The common cold is caused by a virus, not bacteria. More than 200 different viruses can trigger a cold, with rhinoviruses being the most common culprit. This distinction matters because it determines what treatments actually work and which ones are a waste of time.
Why the Cold Is Always Viral
Viruses and bacteria are fundamentally different organisms. Bacteria are single-celled organisms that can reproduce on their own. Viruses are much smaller agents that can only replicate by invading your living cells and hijacking their machinery. Cold viruses specifically target the cells lining your nose and throat, attaching to receptors there and spreading locally through the tissue.
Rhinoviruses cause the largest share of colds in the United States, with over 100 subtypes identified. But they’re far from the only ones. Common human coronaviruses (not the one behind COVID-19), parainfluenza viruses, adenoviruses, enteroviruses, and human metapneumovirus can all produce the same familiar set of symptoms: runny nose, sore throat, sneezing, congestion, and a mild cough.
The reason you keep catching colds throughout your life is partly because of this sheer variety. Your immune system builds some protection after each infection, but with 200-plus viruses circulating, there’s always one your body hasn’t seen before.
What a Typical Cold Looks Like
Cold symptoms follow a fairly predictable arc. After exposure, you’ll start feeling something within 12 hours to three days. Symptoms peak around days four through seven, when congestion, sneezing, and a sore throat are at their worst. Most colds resolve on their own within seven to 10 days without any medical treatment.
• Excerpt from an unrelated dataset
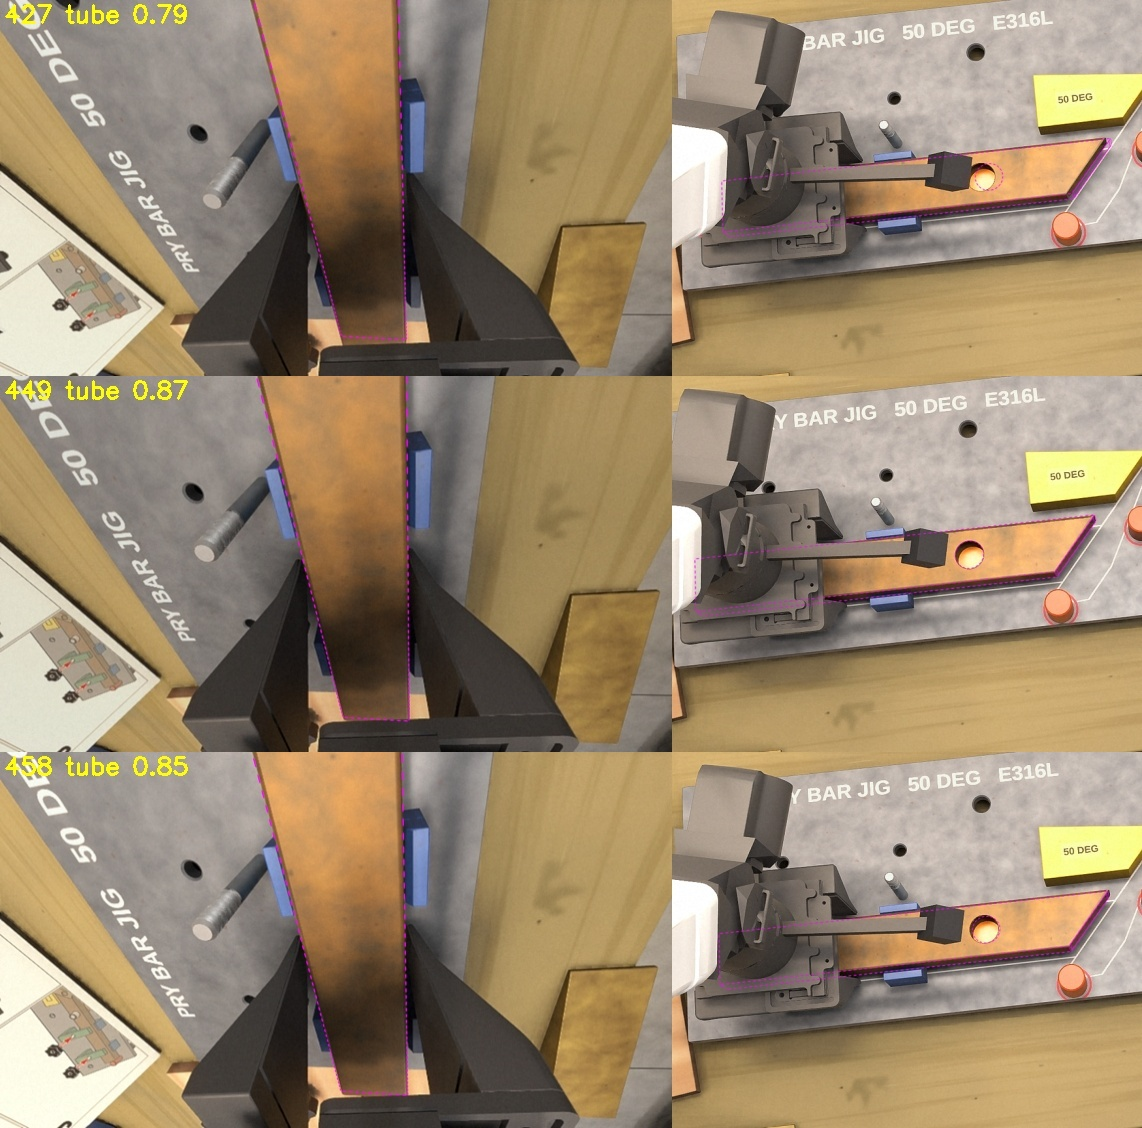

A lingering mild cough or some residual congestion after that window is normal. What isn’t normal is a fever climbing above 101°F (38.3°C), worsening symptoms after the first week, shortness of breath, or severe headache or facial pain. These can signal that something beyond the original virus is going on.
Why Antibiotics Don’t Help
Because cold viruses aren’t bacteria, antibiotics have no effect on them. This isn’t a gray area. A large review of clinical trials published by the Cochrane Library found that antibiotics do not reduce the severity or duration of cold symptoms, even when the mucus turns thick and yellow or green. That color change is a normal part of your immune response, not a sign of bacterial infection.
Taking antibiotics for a cold isn’t just useless. It’s actively risky. Adults who took antibiotics for a cold in clinical trials were more than 2.5 times as likely to experience side effects (most commonly diarrhea) compared to those who took a placebo. On a larger scale, unnecessary antibiotic use drives antibiotic resistance, making these drugs less effective when they’re genuinely needed. The American Academy of Family Physicians rates the recommendation against prescribing antibiotics for colds with its highest level of evidence.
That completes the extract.